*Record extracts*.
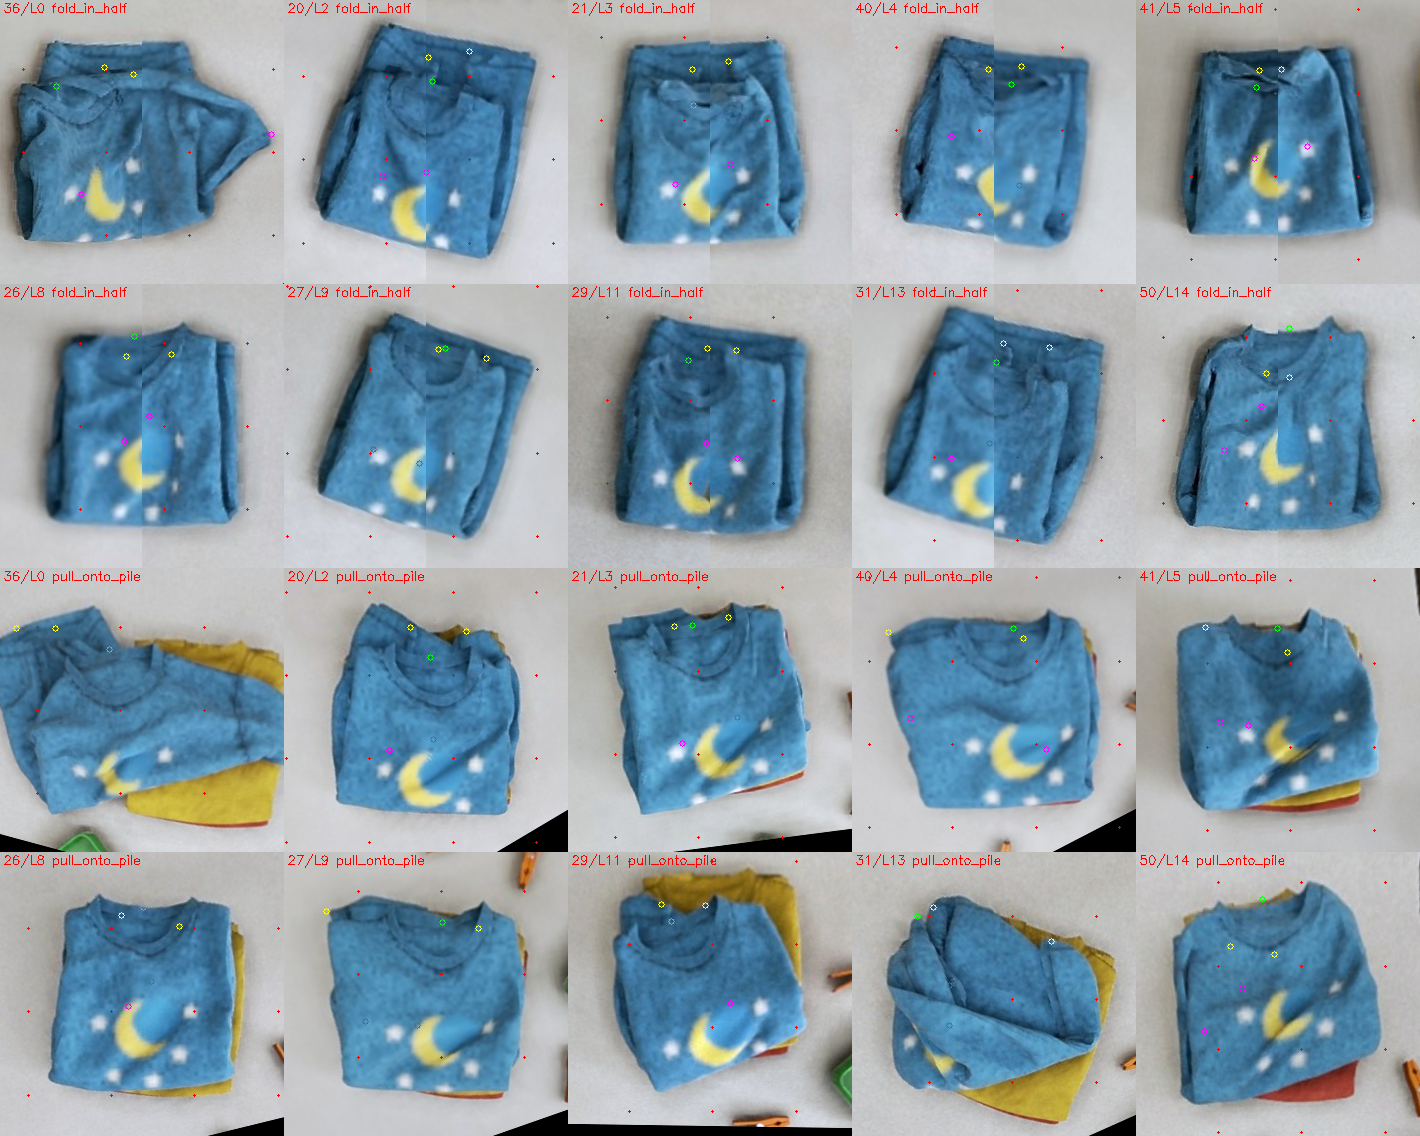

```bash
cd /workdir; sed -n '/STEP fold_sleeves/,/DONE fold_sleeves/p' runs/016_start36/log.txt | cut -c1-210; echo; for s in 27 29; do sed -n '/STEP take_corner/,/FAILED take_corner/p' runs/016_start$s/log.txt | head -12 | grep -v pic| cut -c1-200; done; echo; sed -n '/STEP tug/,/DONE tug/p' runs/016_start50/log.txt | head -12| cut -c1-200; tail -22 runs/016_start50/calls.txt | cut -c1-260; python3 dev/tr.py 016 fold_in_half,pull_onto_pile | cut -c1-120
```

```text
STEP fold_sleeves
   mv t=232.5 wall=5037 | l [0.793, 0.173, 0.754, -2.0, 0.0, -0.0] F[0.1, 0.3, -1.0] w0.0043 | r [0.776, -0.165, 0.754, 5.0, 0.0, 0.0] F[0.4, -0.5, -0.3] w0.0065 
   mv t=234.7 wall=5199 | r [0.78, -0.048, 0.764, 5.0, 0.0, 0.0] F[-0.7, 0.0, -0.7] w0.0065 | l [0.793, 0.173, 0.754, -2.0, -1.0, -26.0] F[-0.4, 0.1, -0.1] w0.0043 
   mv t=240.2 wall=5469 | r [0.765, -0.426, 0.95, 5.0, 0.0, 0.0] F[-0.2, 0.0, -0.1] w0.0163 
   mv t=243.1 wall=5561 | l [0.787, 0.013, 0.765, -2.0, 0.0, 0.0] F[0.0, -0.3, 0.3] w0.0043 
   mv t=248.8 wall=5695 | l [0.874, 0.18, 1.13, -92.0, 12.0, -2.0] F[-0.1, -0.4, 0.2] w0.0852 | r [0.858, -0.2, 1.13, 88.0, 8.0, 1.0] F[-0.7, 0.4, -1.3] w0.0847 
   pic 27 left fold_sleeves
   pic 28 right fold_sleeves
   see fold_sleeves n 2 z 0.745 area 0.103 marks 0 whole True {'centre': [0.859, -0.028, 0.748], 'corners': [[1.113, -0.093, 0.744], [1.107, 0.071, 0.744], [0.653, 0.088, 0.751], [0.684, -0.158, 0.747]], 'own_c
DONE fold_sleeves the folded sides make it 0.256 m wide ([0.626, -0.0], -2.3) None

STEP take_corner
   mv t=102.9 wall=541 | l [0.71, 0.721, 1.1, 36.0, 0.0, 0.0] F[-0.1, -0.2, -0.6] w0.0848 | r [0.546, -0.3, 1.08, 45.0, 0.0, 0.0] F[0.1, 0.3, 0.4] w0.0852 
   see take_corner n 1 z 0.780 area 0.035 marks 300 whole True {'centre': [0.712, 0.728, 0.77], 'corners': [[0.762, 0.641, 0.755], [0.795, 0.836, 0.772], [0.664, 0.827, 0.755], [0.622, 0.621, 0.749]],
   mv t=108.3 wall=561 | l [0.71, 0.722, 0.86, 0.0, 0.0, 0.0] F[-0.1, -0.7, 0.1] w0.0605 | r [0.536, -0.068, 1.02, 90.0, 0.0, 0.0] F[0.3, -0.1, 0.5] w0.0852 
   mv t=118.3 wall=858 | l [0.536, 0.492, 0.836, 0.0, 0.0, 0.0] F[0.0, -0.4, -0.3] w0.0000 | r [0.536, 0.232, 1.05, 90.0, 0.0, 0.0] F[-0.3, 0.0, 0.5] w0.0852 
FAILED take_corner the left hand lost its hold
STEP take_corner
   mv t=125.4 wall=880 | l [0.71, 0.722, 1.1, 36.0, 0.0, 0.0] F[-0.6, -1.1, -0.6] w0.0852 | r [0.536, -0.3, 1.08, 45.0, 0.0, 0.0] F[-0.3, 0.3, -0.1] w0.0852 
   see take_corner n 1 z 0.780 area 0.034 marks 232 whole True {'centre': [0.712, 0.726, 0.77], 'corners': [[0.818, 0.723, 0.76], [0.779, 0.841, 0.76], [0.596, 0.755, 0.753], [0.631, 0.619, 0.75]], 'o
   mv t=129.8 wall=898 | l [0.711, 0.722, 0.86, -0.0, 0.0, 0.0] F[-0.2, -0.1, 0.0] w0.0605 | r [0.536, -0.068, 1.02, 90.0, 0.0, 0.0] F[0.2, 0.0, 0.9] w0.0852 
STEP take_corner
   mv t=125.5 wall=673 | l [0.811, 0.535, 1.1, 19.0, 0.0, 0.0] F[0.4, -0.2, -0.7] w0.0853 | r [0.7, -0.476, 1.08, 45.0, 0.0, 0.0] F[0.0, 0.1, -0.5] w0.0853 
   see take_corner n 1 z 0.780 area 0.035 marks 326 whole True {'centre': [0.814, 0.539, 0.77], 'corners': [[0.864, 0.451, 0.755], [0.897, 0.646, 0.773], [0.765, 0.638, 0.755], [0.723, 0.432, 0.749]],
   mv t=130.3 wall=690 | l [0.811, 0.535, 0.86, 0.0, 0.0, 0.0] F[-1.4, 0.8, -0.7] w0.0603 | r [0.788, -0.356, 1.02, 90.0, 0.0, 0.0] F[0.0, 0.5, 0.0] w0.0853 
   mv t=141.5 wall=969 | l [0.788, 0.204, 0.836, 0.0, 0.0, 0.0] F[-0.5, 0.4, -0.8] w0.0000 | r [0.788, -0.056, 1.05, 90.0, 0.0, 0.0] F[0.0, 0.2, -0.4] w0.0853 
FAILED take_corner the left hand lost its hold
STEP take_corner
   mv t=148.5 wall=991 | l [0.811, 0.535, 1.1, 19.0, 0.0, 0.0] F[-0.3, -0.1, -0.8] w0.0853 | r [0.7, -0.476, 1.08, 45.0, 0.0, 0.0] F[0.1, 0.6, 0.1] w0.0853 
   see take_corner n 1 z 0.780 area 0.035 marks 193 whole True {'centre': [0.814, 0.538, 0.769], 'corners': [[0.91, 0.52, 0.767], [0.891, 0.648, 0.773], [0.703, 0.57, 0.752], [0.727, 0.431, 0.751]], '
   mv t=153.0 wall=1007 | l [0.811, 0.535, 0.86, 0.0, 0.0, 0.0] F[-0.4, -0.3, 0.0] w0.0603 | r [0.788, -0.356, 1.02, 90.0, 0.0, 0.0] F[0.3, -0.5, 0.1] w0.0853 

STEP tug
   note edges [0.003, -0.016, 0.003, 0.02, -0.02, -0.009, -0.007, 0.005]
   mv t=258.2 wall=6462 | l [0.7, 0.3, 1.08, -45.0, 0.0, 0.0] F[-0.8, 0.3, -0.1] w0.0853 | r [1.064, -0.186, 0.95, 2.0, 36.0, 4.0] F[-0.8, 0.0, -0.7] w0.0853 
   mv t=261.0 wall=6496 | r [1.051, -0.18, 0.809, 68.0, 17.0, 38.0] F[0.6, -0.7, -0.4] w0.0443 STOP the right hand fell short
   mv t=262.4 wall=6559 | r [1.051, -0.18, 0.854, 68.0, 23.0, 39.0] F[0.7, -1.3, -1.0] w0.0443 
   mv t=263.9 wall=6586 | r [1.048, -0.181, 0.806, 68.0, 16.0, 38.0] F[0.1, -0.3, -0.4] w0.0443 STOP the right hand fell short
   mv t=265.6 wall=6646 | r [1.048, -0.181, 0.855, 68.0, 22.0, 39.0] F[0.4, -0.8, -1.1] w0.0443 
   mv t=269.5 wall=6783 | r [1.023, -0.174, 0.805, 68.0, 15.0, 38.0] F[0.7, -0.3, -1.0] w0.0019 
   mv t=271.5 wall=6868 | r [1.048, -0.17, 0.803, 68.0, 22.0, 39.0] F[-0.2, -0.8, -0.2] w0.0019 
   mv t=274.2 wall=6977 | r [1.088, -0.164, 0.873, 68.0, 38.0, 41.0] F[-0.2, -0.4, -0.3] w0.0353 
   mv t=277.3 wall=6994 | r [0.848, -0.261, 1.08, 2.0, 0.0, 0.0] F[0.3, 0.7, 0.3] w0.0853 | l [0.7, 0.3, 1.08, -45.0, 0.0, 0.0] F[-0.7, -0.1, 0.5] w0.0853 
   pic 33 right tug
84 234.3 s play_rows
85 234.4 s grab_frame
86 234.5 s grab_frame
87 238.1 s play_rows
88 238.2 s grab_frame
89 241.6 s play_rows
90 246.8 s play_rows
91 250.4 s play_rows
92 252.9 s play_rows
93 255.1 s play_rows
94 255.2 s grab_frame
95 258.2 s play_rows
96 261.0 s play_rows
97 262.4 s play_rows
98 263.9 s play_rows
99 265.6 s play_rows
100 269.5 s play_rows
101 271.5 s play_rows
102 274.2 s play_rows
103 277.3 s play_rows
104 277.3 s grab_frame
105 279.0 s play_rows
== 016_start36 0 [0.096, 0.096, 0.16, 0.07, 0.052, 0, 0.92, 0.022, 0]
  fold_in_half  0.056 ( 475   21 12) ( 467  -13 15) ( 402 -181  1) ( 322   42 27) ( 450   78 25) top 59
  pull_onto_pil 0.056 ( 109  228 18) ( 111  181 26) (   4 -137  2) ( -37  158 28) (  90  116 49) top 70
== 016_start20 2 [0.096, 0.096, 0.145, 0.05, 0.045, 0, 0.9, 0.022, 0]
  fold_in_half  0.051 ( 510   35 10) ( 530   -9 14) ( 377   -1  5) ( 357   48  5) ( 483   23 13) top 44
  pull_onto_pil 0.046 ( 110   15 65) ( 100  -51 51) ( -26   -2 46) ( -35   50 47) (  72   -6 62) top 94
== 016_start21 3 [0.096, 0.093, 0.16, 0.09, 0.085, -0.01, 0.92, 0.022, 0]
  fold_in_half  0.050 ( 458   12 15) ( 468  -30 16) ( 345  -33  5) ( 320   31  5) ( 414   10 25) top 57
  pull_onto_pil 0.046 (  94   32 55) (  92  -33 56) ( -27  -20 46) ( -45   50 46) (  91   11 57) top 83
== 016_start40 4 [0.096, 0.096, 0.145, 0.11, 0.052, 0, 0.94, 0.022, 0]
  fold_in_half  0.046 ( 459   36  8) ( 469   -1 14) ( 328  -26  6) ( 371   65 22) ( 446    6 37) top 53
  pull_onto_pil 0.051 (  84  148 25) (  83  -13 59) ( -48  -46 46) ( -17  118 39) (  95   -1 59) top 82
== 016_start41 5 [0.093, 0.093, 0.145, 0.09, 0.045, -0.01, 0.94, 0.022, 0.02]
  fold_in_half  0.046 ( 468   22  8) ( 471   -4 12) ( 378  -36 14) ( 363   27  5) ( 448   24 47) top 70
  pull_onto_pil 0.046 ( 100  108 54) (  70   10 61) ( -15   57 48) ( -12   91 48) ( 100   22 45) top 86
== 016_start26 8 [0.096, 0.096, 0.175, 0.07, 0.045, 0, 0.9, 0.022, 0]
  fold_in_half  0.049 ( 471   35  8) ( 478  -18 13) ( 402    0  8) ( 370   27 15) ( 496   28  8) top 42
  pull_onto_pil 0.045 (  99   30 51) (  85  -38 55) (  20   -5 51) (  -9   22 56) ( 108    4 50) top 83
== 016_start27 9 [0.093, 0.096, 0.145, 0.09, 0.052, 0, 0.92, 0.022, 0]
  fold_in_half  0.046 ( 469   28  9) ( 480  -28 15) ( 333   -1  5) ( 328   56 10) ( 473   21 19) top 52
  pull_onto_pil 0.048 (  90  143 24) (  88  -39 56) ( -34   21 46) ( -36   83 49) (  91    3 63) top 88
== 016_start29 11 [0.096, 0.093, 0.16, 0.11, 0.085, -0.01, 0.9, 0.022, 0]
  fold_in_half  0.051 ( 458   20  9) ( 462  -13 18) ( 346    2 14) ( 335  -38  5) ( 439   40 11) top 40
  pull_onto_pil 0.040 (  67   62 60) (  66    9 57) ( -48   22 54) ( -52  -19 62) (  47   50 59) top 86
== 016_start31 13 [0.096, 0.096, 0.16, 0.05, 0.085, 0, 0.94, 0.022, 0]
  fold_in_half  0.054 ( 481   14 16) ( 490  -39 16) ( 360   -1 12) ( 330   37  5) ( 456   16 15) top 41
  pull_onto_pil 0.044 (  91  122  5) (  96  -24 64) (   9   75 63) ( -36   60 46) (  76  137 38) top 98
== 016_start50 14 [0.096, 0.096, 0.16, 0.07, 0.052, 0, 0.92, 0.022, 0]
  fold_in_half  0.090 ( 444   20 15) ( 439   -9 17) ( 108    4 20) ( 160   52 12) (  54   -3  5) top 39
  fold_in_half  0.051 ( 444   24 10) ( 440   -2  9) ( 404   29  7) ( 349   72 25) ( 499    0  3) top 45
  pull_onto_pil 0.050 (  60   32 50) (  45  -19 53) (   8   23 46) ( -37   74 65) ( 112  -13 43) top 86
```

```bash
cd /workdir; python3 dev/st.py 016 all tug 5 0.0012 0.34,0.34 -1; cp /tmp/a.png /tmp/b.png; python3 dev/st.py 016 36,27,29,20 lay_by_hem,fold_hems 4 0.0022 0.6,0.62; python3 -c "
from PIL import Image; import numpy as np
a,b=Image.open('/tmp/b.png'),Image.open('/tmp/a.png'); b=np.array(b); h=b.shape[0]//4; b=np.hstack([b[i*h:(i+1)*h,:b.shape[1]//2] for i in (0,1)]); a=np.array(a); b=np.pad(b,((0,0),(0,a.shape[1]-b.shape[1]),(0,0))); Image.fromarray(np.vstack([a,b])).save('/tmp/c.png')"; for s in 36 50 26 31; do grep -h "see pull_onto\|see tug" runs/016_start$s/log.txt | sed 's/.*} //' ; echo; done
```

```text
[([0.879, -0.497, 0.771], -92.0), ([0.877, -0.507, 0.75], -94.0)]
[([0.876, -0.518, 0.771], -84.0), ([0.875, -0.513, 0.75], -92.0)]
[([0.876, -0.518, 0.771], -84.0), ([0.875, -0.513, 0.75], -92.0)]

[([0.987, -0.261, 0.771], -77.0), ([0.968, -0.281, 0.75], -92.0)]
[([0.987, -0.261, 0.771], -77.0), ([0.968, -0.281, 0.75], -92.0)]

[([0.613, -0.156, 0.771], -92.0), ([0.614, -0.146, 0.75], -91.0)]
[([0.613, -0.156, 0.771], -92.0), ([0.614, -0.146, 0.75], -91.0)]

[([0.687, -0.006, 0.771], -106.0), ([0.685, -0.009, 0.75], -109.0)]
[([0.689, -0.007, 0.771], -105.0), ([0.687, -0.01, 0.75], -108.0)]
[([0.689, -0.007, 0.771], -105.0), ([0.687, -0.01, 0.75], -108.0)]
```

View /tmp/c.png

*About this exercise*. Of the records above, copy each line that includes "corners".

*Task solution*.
   see fold_sleeves n 2 z 0.745 area 0.103 marks 0 whole True {'centre': [0.859, -0.028, 0.748], 'corners': [[1.113, -0.093, 0.744], [1.107, 0.071, 0.744], [0.653, 0.088, 0.751], [0.684, -0.158, 0.747]], 'own_c
   see take_corner n 1 z 0.780 area 0.035 marks 300 whole True {'centre': [0.712, 0.728, 0.77], 'corners': [[0.762, 0.641, 0.755], [0.795, 0.836, 0.772], [0.664, 0.827, 0.755], [0.622, 0.621, 0.749]],
   see take_corner n 1 z 0.780 area 0.034 marks 232 whole True {'centre': [0.712, 0.726, 0.77], 'corners': [[0.818, 0.723, 0.76], [0.779, 0.841, 0.76], [0.596, 0.755, 0.753], [0.631, 0.619, 0.75]], 'o
   see take_corner n 1 z 0.780 area 0.035 marks 326 whole True {'centre': [0.814, 0.539, 0.77], 'corners': [[0.864, 0.451, 0.755], [0.897, 0.646, 0.773], [0.765, 0.638, 0.755], [0.723, 0.432, 0.749]],
   see take_corner n 1 z 0.780 area 0.035 marks 193 whole True {'centre': [0.814, 0.538, 0.769], 'corners': [[0.91, 0.52, 0.767], [0.891, 0.648, 0.773], [0.703, 0.57, 0.752], [0.727, 0.431, 0.751]], '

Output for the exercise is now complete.